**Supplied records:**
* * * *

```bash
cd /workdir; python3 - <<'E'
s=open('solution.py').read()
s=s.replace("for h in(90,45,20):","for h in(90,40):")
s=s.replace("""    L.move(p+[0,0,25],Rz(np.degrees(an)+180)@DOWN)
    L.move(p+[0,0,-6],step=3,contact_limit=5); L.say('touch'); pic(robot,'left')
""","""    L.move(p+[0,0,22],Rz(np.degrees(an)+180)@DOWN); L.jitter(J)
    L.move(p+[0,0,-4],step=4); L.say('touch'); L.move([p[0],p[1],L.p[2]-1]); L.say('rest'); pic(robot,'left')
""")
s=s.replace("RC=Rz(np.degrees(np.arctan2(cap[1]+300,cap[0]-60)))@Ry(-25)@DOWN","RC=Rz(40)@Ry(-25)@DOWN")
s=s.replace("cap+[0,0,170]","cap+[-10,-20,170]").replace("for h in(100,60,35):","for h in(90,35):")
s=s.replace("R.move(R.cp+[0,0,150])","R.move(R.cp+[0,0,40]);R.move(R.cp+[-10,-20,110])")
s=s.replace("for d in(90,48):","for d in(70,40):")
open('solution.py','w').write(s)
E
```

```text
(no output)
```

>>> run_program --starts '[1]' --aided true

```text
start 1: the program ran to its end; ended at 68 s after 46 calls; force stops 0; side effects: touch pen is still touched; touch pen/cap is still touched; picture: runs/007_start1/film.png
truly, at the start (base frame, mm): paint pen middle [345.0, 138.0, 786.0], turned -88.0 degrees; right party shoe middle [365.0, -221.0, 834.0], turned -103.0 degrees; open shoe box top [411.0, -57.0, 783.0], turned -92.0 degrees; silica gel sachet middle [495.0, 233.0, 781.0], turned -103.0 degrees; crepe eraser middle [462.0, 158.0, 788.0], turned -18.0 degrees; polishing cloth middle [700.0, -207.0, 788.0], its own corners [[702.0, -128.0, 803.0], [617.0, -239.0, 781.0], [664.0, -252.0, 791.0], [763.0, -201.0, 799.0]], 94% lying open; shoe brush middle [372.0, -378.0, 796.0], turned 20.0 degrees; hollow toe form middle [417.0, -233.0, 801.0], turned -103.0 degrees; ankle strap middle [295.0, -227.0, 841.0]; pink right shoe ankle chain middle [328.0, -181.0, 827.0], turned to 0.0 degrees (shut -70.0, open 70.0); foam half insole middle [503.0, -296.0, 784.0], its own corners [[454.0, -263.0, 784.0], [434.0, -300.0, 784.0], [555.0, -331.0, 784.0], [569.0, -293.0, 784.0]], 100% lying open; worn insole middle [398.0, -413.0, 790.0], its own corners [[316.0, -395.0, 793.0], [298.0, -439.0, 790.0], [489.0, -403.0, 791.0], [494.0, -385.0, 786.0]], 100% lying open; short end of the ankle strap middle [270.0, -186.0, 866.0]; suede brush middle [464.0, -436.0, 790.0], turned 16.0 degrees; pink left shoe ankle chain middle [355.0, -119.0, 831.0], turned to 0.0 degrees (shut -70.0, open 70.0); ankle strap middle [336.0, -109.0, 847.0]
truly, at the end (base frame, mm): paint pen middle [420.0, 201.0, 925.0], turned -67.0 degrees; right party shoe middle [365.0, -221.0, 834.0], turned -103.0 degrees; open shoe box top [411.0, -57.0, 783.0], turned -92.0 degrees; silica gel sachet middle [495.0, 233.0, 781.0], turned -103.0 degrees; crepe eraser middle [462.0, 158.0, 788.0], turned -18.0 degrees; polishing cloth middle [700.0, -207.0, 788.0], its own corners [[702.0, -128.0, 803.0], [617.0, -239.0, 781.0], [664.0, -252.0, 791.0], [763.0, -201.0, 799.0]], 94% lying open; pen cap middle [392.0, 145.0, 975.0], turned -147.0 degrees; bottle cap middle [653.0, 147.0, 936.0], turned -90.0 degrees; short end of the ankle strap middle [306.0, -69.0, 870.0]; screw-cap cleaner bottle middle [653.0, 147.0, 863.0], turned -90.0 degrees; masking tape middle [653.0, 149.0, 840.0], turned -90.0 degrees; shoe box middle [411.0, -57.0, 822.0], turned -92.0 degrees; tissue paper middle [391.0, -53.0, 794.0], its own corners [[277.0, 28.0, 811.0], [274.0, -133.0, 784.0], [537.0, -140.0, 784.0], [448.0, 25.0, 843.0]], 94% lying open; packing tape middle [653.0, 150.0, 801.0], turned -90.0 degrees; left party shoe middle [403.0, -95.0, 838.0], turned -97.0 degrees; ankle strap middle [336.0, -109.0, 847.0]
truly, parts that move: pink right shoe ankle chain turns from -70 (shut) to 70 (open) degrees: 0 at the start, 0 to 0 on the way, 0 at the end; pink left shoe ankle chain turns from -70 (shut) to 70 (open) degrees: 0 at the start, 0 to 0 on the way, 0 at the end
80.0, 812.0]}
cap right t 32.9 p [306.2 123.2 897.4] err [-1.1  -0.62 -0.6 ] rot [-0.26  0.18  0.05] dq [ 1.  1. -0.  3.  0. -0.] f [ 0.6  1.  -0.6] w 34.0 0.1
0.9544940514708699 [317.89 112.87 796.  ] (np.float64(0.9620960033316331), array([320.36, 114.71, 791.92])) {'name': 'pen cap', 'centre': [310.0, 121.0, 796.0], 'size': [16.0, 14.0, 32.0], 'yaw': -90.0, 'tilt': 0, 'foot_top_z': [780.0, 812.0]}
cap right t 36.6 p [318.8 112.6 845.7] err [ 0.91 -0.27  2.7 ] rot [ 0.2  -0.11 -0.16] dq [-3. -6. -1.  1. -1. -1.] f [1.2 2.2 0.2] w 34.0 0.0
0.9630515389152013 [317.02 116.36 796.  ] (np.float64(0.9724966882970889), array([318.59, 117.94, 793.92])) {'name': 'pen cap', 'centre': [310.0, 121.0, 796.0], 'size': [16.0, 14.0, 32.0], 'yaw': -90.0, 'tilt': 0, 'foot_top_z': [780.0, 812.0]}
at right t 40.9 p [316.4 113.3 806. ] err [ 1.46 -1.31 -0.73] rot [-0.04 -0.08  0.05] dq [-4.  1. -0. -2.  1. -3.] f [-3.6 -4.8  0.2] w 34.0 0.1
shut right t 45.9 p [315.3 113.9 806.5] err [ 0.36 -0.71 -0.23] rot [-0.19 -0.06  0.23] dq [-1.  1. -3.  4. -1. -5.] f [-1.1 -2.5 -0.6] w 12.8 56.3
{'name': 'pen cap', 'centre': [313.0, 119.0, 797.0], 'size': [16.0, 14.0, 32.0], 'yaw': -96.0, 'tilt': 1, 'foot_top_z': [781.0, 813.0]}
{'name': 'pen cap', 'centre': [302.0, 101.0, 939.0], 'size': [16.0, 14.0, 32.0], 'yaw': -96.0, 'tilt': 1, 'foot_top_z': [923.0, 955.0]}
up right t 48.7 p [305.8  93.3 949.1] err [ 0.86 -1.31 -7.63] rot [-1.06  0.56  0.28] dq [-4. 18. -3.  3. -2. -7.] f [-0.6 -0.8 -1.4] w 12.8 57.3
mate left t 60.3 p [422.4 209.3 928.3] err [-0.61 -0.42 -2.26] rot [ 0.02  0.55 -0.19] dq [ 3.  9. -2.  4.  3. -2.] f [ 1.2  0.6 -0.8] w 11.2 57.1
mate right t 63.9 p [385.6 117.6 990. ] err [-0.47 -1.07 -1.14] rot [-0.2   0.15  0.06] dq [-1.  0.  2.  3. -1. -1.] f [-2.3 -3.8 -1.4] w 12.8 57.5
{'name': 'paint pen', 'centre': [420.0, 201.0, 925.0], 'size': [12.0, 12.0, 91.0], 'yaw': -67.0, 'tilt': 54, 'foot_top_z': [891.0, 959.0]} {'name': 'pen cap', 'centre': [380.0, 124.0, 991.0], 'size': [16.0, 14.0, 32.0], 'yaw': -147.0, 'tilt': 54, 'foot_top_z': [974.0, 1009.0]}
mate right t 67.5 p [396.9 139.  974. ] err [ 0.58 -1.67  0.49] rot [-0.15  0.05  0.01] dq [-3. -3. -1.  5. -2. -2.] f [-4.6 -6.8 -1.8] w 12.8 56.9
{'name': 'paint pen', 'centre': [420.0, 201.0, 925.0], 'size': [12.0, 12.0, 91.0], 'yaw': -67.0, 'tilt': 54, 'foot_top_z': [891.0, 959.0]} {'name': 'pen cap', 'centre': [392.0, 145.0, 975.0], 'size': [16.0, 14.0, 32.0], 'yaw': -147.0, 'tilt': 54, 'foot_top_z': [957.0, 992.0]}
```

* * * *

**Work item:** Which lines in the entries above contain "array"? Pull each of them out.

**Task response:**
0.9544940514708699 [317.89 112.87 796.  ] (np.float64(0.9620960033316331), array([320.36, 114.71, 791.92])) {'name': 'pen cap', 'centre': [310.0, 121.0, 796.0], 'size': [16.0, 14.0, 32.0], 'yaw': -90.0, 'tilt': 0, 'foot_top_z': [780.0, 812.0]}
0.9630515389152013 [317.02 116.36 796.  ] (np.float64(0.9724966882970889), array([318.59, 117.94, 793.92])) {'name': 'pen cap', 'centre': [310.0, 121.0, 796.0], 'size': [16.0, 14.0, 32.0], 'yaw': -90.0, 'tilt': 0, 'foot_top_z': [780.0, 812.0]}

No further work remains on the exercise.